The first one, and the most simple to explain, is the racism against institutions. If you work in Tibet you end up hating Chinese government, that all see and preview, and if you work in Palestine, at the end you hate the government that prevent you to give basic service to women and children.

The second one is more difficult to explain. Maybe because, fortunately, I'd never fell in that trap.
Let me try to explain: you come from a so called developed country. You have social security, free education, democracy, newspapers, hundred of choice for university, motorbike with compulsory helmet, traffic lights, and credible policemen.
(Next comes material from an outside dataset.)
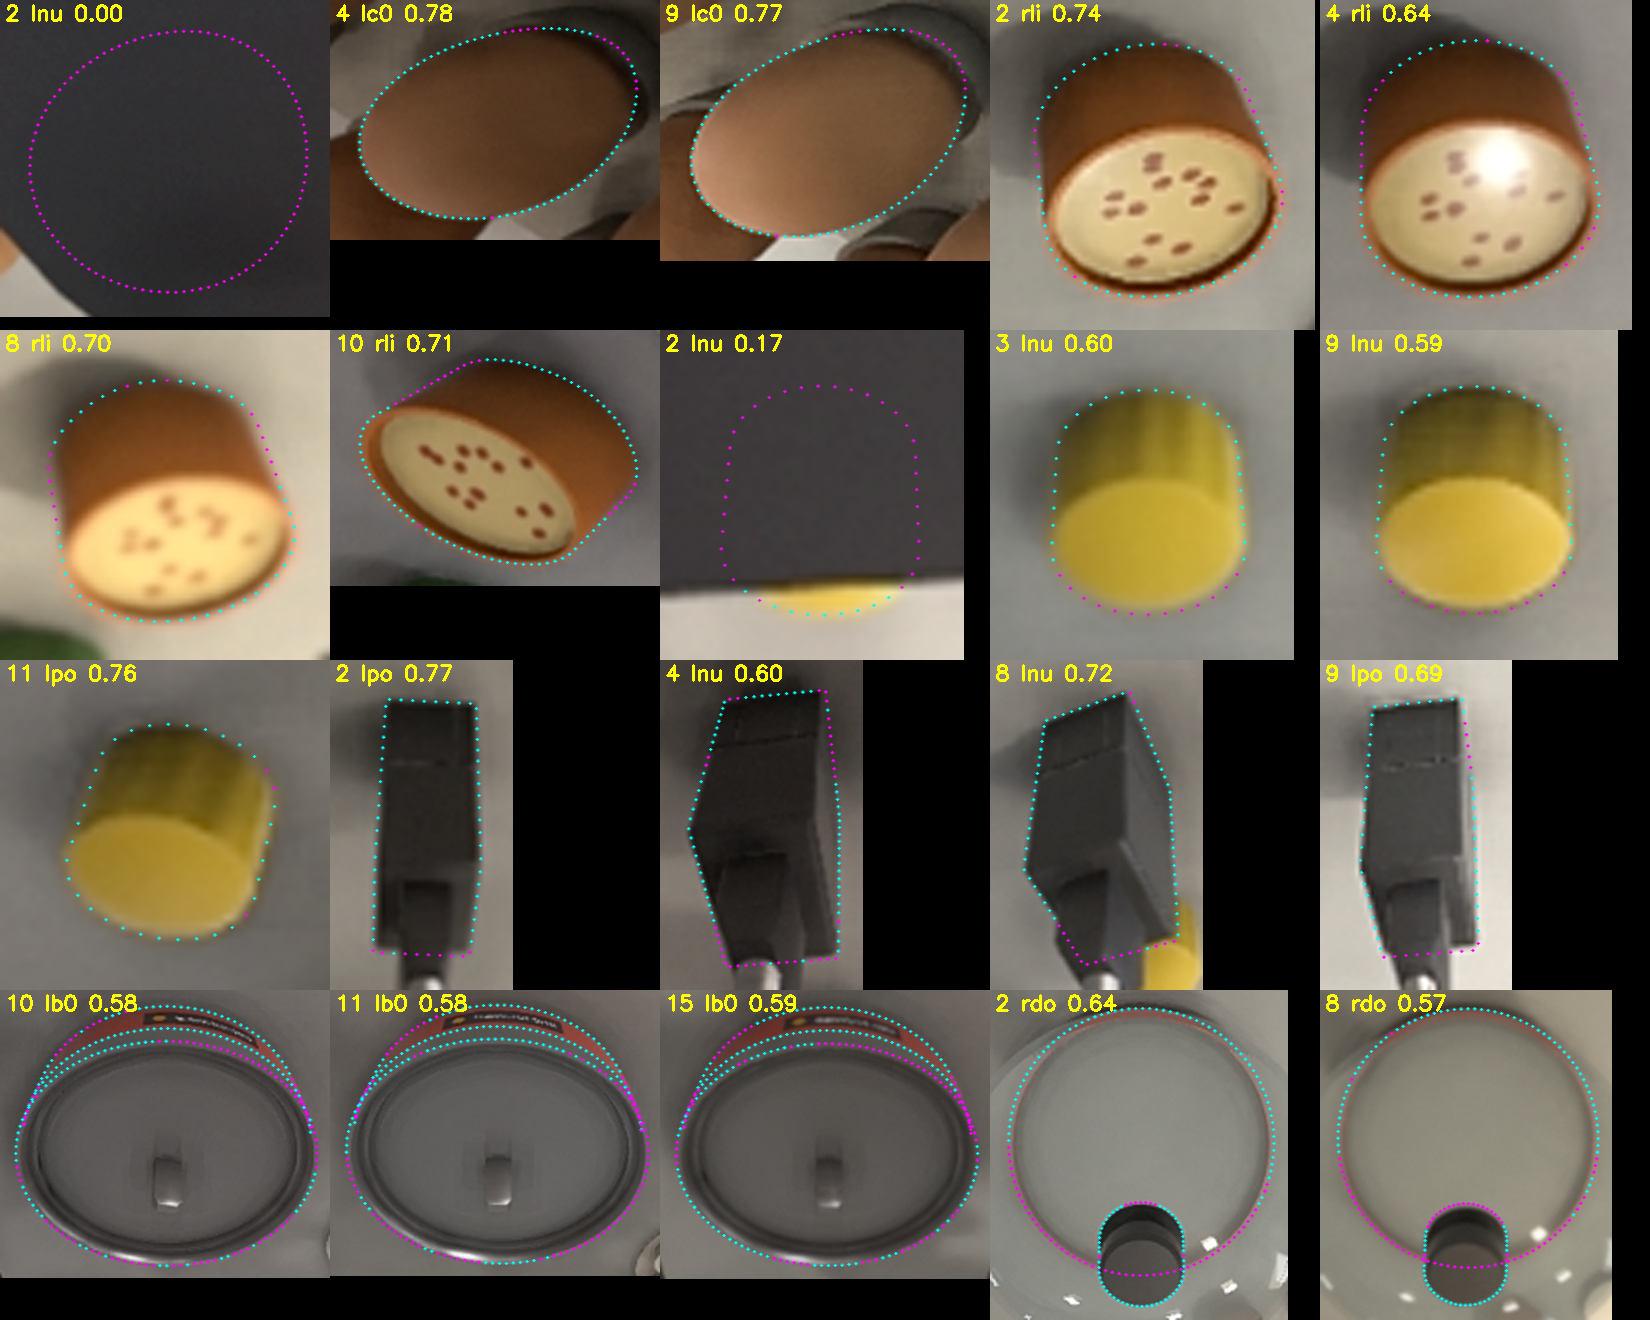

And you have the right of all this.
You arrive to a country where there is not even water. Where communities are left alone to solve their basic problems because government cannot, economically, take care of them.
And then you start to visit the communities to identify the felt needs, and they tell you they are missing water. And in the meanwhile it's raining cats and dogs.
And so you simply ask: why you do not put a bucket now, to harvest enough water at least to cook and wash dishes today?
And the answer is: Ahhhh!
But then they don't.
Why?
Why the hell Masaai do not put a fucking bucket to collect water when it's raining?
The fact is they are not really waiting for the Mzungu to come like an Harry Potter and waving the stick, solving the problem.
The fact is that life is like this.
Always been.
Since centuries ago.

And whites are coming spreading incomprehensive circumlocutions about cooperation and community building.
And if at the end, they have a tap close to their house, they say: thanks god. Of course, thanks to the NGO, but thank god who brought the NGO to us.

This kind of racism, the one who make you think that some communities are hopeless, usually come to people who lived for more than ten years in the same developing country, in this case, in my mind, Tanzania.
They see the infinitive possibilities they have, and they see them not taking advance from them.

You loose hope, and you start to hate them for what they are loosing.

I saw a girl, the day before resign, saying 'bloody monkeys' to a community. She was definitely burned out, and,
she was crying.
She could not understand.

For me, I was lucky.
I understood all the day I saw a woman deliver a couple of twins in a Masaai hut.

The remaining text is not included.